The prostate adenocarcinoma samples that were analyzed in this study were limited in their representation of the entire range of cancers especially for some of the clinicopathological parameters. For instance, no obturator lymph node metastases were observed in the patient cohort studied and therefore makes it unavailable for studying the association of this parameter with non-sulfated chondroitin staining. Besides, the small number of cases observed for positive lymphovascular invasion, presence of seminal vesicle involvement and proximal margin involvement contributes to the difficulty of making a strong association between these parameters and non-sulfated chondroitin staining. In addition, many of these prostate adenocarcinoma samples are of intermediate tumor grade (Gleason sum of 6 or 7) while there is a very small group of low-grade or high-grade tumors. In our study, we were unable to determine any associations of non-sulfated chondroitin staining with PSA relapse and survival due to the short period of patient follow-up. As such, future work will include collecting prostate adenocarcinoma samples that encompass a broader spectrum of prostate cancer disease, and a longer period of patient follow-up with data acquisition to further determine whether non-sulfated chondroitin will be a good indicator of prostate cancer progression.

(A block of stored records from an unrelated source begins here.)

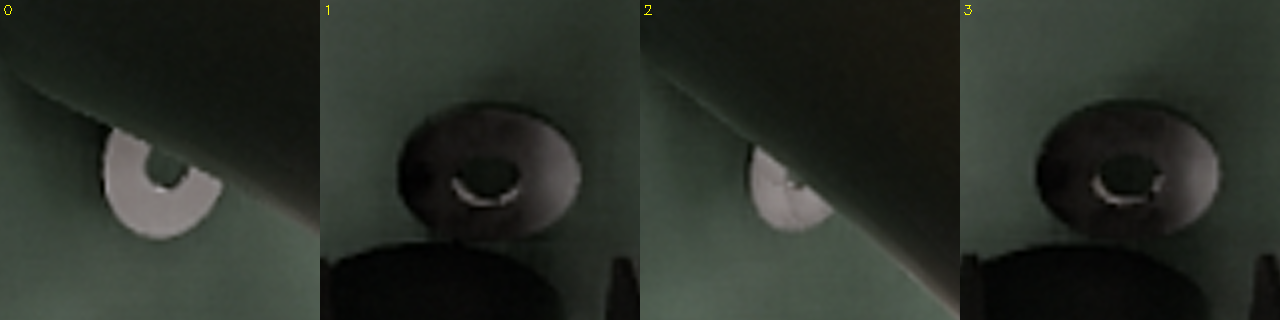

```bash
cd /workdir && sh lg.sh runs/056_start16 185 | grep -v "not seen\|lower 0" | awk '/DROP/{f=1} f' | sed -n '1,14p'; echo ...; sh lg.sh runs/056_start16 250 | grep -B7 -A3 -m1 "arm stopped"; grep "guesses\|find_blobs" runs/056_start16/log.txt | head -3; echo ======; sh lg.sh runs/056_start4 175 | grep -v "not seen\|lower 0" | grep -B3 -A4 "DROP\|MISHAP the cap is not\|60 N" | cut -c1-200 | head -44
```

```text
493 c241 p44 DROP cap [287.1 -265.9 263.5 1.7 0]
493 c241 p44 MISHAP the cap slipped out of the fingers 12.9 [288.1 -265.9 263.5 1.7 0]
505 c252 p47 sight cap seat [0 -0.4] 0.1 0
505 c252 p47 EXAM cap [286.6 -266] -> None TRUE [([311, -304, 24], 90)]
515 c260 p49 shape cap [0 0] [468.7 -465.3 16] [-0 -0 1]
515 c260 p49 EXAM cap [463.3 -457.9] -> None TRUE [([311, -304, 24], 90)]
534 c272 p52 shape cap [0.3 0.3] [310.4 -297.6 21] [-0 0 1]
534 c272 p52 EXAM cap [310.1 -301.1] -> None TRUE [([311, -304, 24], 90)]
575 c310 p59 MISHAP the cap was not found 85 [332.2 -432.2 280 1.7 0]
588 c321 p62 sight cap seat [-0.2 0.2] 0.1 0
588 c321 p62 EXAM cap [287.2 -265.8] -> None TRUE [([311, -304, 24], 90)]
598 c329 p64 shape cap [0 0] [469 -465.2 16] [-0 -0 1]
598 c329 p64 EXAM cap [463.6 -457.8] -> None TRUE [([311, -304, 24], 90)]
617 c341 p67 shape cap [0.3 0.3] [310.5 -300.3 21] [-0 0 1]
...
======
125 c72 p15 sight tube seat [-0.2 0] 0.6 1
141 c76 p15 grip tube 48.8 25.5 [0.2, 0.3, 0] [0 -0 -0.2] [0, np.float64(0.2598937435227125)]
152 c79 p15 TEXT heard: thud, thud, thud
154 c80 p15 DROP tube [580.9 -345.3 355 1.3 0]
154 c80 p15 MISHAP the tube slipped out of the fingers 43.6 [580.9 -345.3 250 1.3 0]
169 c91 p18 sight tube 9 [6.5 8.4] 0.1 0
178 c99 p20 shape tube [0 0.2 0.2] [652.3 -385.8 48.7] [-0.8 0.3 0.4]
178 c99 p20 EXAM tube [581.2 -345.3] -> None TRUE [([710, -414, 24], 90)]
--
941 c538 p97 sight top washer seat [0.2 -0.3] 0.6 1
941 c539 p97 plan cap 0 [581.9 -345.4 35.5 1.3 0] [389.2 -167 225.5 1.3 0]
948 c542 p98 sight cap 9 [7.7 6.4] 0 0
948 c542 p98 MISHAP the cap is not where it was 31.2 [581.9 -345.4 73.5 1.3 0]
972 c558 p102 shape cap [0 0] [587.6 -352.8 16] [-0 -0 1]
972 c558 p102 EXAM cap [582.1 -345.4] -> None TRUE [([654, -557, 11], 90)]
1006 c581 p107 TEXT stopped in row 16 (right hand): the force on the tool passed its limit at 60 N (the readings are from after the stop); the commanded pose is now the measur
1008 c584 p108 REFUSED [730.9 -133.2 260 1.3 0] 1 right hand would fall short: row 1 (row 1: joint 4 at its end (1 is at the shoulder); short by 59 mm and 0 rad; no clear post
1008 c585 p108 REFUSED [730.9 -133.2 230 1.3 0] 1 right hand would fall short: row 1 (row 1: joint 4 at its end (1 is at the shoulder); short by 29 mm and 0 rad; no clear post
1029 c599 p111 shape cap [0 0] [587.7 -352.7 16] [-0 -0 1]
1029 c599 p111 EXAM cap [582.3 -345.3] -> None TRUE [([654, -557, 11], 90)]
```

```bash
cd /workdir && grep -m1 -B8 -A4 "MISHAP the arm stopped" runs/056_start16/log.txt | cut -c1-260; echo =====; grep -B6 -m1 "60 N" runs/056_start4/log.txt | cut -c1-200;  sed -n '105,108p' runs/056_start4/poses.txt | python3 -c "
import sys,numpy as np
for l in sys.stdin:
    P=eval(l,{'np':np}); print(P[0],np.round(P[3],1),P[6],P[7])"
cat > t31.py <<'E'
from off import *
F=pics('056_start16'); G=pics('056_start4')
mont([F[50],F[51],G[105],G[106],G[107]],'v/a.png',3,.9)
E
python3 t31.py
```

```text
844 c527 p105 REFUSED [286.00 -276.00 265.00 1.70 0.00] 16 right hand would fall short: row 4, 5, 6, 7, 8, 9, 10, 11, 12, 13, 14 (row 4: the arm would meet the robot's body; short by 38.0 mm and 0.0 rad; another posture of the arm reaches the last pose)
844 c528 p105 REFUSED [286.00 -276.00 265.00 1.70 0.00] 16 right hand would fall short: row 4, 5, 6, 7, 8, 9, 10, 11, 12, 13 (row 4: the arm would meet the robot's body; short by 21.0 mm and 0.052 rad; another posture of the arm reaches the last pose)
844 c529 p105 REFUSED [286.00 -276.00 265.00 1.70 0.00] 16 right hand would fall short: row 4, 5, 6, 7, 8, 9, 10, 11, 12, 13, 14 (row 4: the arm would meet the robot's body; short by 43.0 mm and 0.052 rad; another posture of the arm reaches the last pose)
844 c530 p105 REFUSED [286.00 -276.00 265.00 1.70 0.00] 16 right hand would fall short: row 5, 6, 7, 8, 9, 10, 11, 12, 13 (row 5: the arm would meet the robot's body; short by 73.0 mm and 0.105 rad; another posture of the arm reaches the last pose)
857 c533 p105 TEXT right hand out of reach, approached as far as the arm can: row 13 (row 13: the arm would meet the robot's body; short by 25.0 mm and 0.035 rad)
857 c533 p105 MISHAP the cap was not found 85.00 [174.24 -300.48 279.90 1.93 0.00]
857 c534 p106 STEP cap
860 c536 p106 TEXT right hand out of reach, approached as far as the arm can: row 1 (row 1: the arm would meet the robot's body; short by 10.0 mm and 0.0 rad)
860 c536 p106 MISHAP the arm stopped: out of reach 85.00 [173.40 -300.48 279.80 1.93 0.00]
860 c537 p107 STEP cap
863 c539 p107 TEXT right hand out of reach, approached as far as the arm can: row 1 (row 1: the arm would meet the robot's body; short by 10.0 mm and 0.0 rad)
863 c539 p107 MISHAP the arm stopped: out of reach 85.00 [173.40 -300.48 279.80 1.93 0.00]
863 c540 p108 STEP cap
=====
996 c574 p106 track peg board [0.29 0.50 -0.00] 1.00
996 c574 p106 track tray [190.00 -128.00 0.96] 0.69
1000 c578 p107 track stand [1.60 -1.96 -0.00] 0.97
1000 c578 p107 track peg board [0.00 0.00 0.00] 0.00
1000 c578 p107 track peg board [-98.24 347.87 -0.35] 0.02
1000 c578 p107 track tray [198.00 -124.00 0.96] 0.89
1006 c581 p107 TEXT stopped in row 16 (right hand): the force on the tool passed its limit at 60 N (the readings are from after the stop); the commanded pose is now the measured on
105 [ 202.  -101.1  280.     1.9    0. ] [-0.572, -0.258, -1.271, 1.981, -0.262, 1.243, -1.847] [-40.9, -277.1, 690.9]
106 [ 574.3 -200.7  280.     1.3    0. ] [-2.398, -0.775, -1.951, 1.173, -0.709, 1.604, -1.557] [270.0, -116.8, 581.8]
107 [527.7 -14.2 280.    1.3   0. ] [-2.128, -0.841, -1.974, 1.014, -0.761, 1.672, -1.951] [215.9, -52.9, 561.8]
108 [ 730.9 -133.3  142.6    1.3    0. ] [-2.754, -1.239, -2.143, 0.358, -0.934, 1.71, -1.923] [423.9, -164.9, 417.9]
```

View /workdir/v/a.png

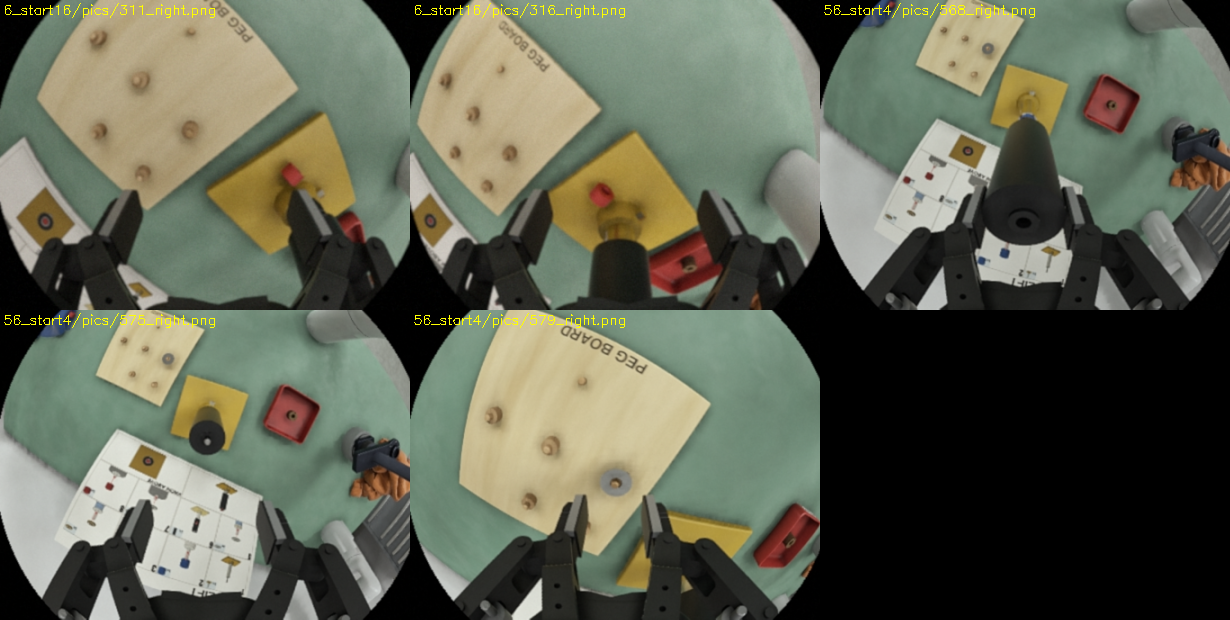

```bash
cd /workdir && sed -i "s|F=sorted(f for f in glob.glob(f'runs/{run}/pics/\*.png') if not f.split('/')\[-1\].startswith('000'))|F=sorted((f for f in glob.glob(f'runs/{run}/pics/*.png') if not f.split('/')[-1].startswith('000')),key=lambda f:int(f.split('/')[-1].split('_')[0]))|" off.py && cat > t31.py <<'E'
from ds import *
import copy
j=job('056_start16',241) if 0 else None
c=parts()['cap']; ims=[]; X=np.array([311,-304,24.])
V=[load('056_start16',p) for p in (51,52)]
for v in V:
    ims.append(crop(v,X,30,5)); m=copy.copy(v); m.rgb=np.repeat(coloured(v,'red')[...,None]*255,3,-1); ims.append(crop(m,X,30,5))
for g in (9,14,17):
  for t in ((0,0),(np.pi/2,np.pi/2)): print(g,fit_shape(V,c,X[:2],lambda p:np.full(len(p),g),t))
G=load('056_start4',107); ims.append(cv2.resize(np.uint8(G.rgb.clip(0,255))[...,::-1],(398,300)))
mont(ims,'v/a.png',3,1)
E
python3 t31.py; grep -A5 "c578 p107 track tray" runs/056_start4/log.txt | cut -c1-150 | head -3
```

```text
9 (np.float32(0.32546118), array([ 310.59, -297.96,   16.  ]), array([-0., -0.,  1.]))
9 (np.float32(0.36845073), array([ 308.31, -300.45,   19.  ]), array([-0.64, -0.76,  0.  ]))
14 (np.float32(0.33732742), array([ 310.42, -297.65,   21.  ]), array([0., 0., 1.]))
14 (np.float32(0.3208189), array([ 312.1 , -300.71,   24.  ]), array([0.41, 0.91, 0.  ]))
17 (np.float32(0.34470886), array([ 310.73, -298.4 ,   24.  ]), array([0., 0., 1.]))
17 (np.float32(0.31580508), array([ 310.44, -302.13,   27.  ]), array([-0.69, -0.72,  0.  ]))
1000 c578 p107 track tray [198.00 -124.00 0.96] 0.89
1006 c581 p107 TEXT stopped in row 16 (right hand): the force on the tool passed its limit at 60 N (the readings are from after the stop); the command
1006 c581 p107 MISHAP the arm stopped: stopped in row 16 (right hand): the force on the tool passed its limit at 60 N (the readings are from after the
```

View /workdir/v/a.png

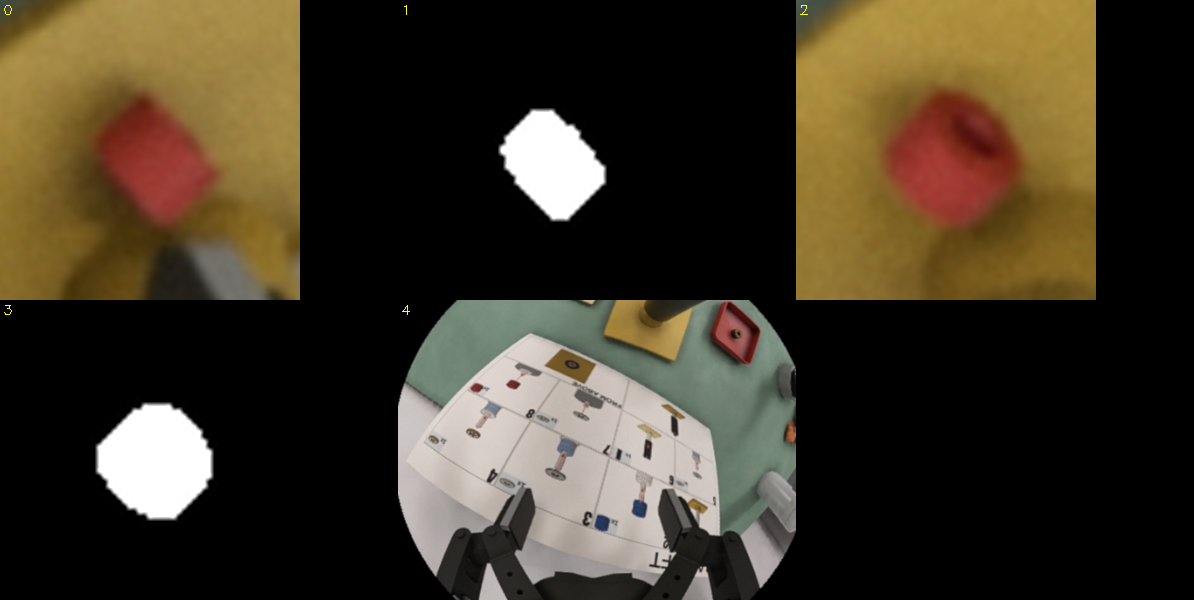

Nevertheless, we have shown a significant increase in expression of non-sulfated chondroitin in prostate adenocarcinoma compared against paired benign prostatic tissue samples from corresponding patients, and that this is associated with several important clinicopathological parameters of poor prognosis. This suggests that non-sulfated chondroitin may be useful as a biomarker and predictive factor of patient outcome in prostate cancer, and may also serve as a potential therapeutic target to improve patient treatment and outcome.